Alloggi popolari, negato il cambio di appartamento al signor Sgrò affetto da gravissime patologie

L'Osservatorio sul disagio abitativo lancia un appello al sindaco perché "provveda, in emergenza, a garantire una nuova casa a questa famiglia"

Gli alloggi di via Esperia (foto google maps)

"Il signor Sgrò ha 55 anni ed è affetto da una gravissima obesità e altre patologie correlate, tra le quali gravi problemi motori e respiratori. Ha  bisogno di frequenti controlli medici e ricoveri ospedalieri ma proprio la struttura dell’alloggio popolare, assegnatogli dal comune, non gli consente di uscire  liberamente da casa". È la denuncia dell'Osservatorio sul disagio abitativo per sensibilizzare l'opinione pubblica e le autorità competenti sulle problematiche di quanti in emergenza abitativa, lottano nonostante tutto nell'indifferenza e nel silenzio.

"L'alloggio popolare - spiegano dall'Osservatorio - si trova infatti al terzo piano e il signor Sgró non può utilizzare l'ascensore perché non è adeguato alle sue condizioni fisiche. Nell’ultimo periodo, ha potuto effettuare con difficoltà e sempre più raramente le visite necessarie. La moglie ha fatto il possibile, chiedendo la collaborazione di persone disponibili a trasportare il marito di peso, lungo le scale, fino a piano terra. Altre volte è stato, perfino, necessario  richiedere l’intervento dei vigili del fuoco". 

È una storia di sofferenze quella del signore Sgrò che ha saltato molte visite mediche e da settimane non riesce più a sollevarsi dal letto, respira con difficoltà e con l’aiuto del respiratore. La moglie lo assiste quotidianamente ma le barriere poste dall’alloggio in cui vivono ostacolano le cure necessarie".

Negli anni la famiglia ha richiesto al comune il cambio alloggio, le condizioni dell'uomo richiederebbero infatti un'abitazione a piano terra, con sanitari adeguati ai soggetti con disabilità ma fino ad oggi sottolineano i responsabili dell'Osservatorio: "Il comune  non ha provveduto al cambio richiesto. Il caso di questa famiglia non è un caso isolato. Sono numerose le richieste di cambio alloggio inevase nella città. È una delle problematiche correlate alla cattiva gestione degli alloggi popolari che non trova soluzioni efficaci, negando il diritto ad un alloggio adeguato a molte famiglie assegnatarie".

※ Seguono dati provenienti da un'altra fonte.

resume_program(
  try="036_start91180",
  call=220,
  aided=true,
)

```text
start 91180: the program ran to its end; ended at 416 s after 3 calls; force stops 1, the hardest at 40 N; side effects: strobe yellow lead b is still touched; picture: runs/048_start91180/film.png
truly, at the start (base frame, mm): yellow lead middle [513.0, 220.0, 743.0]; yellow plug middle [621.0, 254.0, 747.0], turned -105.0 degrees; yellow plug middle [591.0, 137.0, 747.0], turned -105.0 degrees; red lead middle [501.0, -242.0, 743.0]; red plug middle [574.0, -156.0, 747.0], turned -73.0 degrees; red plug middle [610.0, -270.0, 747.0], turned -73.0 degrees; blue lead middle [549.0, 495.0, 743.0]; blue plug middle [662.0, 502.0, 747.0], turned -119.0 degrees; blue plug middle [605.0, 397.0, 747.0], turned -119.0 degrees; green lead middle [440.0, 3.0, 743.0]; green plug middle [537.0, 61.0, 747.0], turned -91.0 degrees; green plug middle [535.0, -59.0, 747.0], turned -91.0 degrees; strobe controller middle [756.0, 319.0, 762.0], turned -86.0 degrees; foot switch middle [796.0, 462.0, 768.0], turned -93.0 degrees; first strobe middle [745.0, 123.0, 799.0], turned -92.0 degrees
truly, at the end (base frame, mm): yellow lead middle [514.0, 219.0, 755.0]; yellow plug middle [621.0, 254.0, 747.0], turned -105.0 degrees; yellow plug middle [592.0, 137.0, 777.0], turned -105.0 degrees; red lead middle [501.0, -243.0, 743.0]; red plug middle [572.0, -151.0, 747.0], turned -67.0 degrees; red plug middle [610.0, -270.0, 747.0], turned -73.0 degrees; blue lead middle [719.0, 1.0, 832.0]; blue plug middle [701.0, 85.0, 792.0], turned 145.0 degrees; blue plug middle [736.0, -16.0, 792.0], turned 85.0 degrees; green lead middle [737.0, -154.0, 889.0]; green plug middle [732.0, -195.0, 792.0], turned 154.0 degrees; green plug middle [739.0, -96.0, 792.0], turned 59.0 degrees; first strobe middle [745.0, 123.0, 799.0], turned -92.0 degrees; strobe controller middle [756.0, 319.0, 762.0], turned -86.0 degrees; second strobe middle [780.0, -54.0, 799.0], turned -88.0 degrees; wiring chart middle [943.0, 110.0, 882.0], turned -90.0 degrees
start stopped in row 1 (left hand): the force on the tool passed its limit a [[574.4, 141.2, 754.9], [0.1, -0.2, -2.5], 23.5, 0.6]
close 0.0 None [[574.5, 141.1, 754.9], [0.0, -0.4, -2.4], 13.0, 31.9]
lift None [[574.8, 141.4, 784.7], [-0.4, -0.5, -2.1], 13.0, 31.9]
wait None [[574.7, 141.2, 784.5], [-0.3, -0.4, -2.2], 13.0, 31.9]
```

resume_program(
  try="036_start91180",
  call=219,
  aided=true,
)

Dal 1996 il comune e l’Aterp  non applicano le disposizione di legge per i cambi alloggio. "Il cambio dell’ alloggio per disagi abitativi, per condizioni strutturali inadeguate alla salute degli assegnatari, per sovraffollamento e per sottoutilizzazione (Titolo V, articoli 42, 43, 44 e 45 legge regionale nr 32/ 1996) - chiariscono dall'Osservatorio - è un’azione fondamentale della gestione degli alloggi popolari. Attraverso questa azione viene garantito nel tempo il diritto fondamentale ad una casa adeguata. Il Comune e l’Aterp, secondo quanto previsto dalla legge regionale, avrebbero dovuto dal 1996  approvare ogni tre anni il programma di mobilità degli assegnatari  e provvedere alla sua attuazione, fissandone  tempi e criteri. In pratica, negli ultimi  22 anni, i due enti  avrebbero dovuto, secondo la legge regionale, fissare la percentuale di riserva di alloggi da destinare ai cambi (aliquota massima del 25%), predisporre e ricevere le istanze degli assegnatari, costituire una Commissione  con il compito di valutare le domande, redigere apposita graduatoria, considerando le priorità fissate dalla normativa, e quindi  procedere ad effettuare i cambi degli alloggi con scorrimento della graduatoria. Ma niente di tutto questo è stato fatto".

Considerata la situazione della famiglia Sgrò, l'Osservatorio sul disagio abitativo ritiene opportuno "che il sindaco provveda, in emergenza, a garantire il cambio alloggio a questa famiglia e ad ogni altra che si trovasse nelle stesse condizioni. Il comune e l’Aterp dovrebbero, inoltre,  applicare la normativa regionale in tempi brevi, per garantire in modo strutturale tutti i cambi alloggio necessari".